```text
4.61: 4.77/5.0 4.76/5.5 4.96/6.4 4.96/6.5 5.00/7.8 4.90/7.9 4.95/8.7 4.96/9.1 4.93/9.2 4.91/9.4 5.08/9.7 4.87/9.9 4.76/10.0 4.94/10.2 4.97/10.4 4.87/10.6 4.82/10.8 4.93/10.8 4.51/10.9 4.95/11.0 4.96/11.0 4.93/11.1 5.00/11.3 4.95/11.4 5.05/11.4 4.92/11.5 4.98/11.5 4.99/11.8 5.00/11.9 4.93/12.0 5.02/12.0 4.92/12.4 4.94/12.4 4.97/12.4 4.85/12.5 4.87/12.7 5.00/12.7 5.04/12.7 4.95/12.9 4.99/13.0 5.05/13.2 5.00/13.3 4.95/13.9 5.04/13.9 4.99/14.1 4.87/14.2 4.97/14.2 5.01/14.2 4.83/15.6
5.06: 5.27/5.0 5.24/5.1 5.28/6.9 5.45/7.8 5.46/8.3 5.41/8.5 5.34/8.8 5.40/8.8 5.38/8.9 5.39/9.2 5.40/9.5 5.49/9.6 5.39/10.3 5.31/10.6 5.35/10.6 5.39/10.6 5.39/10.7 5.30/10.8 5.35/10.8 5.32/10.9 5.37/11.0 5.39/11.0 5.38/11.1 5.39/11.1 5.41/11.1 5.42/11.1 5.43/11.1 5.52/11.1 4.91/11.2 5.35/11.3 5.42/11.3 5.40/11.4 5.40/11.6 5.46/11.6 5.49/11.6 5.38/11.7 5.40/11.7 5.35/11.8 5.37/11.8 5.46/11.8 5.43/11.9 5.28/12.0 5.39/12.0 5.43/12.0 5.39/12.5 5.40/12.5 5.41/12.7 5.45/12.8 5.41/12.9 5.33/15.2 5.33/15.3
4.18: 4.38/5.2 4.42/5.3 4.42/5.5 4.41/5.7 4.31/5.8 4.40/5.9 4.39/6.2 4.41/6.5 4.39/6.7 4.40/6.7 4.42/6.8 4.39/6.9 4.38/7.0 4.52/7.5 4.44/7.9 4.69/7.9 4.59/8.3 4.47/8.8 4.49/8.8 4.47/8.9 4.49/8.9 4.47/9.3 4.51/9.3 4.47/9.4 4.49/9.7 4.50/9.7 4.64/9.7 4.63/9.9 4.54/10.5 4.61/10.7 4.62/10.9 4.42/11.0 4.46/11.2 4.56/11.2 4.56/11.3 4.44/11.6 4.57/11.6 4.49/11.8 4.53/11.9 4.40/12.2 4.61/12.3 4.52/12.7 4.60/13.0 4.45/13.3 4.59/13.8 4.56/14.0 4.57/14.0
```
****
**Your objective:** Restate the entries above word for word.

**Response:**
```text
4.61: 4.77/5.0 4.76/5.5 4.96/6.4 4.96/6.5 5.00/7.8 4.90/7.9 4.95/8.7 4.96/9.1 4.93/9.2 4.91/9.4 5.08/9.7 4.87/9.9 4.76/10.0 4.94/10.2 4.97/10.4 4.87/10.6 4.82/10.8 4.93/10.8 4.51/10.9 4.95/11.0 4.96/11.0 4.93/11.1 5.00/11.3 4.95/11.4 5.05/11.4 4.92/11.5 4.98/11.5 4.99/11.8 5.00/11.9 4.93/12.0 5.02/12.0 4.92/12.4 4.94/12.4 4.97/12.4 4.85/12.5 4.87/12.7 5.00/12.7 5.04/12.7 4.95/12.9 4.99/13.0 5.05/13.2 5.00/13.3 4.95/13.9 5.04/13.9 4.99/14.1 4.87/14.2 4.97/14.2 5.01/14.2 4.83/15.6
5.06: 5.27/5.0 5.24/5.1 5.28/6.9 5.45/7.8 5.46/8.3 5.41/8.5 5.34/8.8 5.40/8.8 5.38/8.9 5.39/9.2 5.40/9.5 5.49/9.6 5.39/10.3 5.31/10.6 5.35/10.6 5.39/10.6 5.39/10.7 5.30/10.8 5.35/10.8 5.32/10.9 5.37/11.0 5.39/11.0 5.38/11.1 5.39/11.1 5.41/11.1 5.42/11.1 5.43/11.1 5.52/11.1 4.91/11.2 5.35/11.3 5.42/11.3 5.40/11.4 5.40/11.6 5.46/11.6 5.49/11.6 5.38/11.7 5.40/11.7 5.35/11.8 5.37/11.8 5.46/11.8 5.43/11.9 5.28/12.0 5.39/12.0 5.43/12.0 5.39/12.5 5.40/12.5 5.41/12.7 5.45/12.8 5.41/12.9 5.33/15.2 5.33/15.3
4.18: 4.38/5.2 4.42/5.3 4.42/5.5 4.41/5.7 4.31/5.8 4.40/5.9 4.39/6.2 4.41/6.5 4.39/6.7 4.40/6.7 4.42/6.8 4.39/6.9 4.38/7.0 4.52/7.5 4.44/7.9 4.69/7.9 4.59/8.3 4.47/8.8 4.49/8.8 4.47/8.9 4.49/8.9 4.47/9.3 4.51/9.3 4.47/9.4 4.49/9.7 4.50/9.7 4.64/9.7 4.63/9.9 4.54/10.5 4.61/10.7 4.62/10.9 4.42/11.0 4.46/11.2 4.56/11.2 4.56/11.3 4.44/11.6 4.57/11.6 4.49/11.8 4.53/11.9 4.40/12.2 4.61/12.3 4.52/12.7 4.60/13.0 4.45/13.3 4.59/13.8 4.56/14.0 4.57/14.0
```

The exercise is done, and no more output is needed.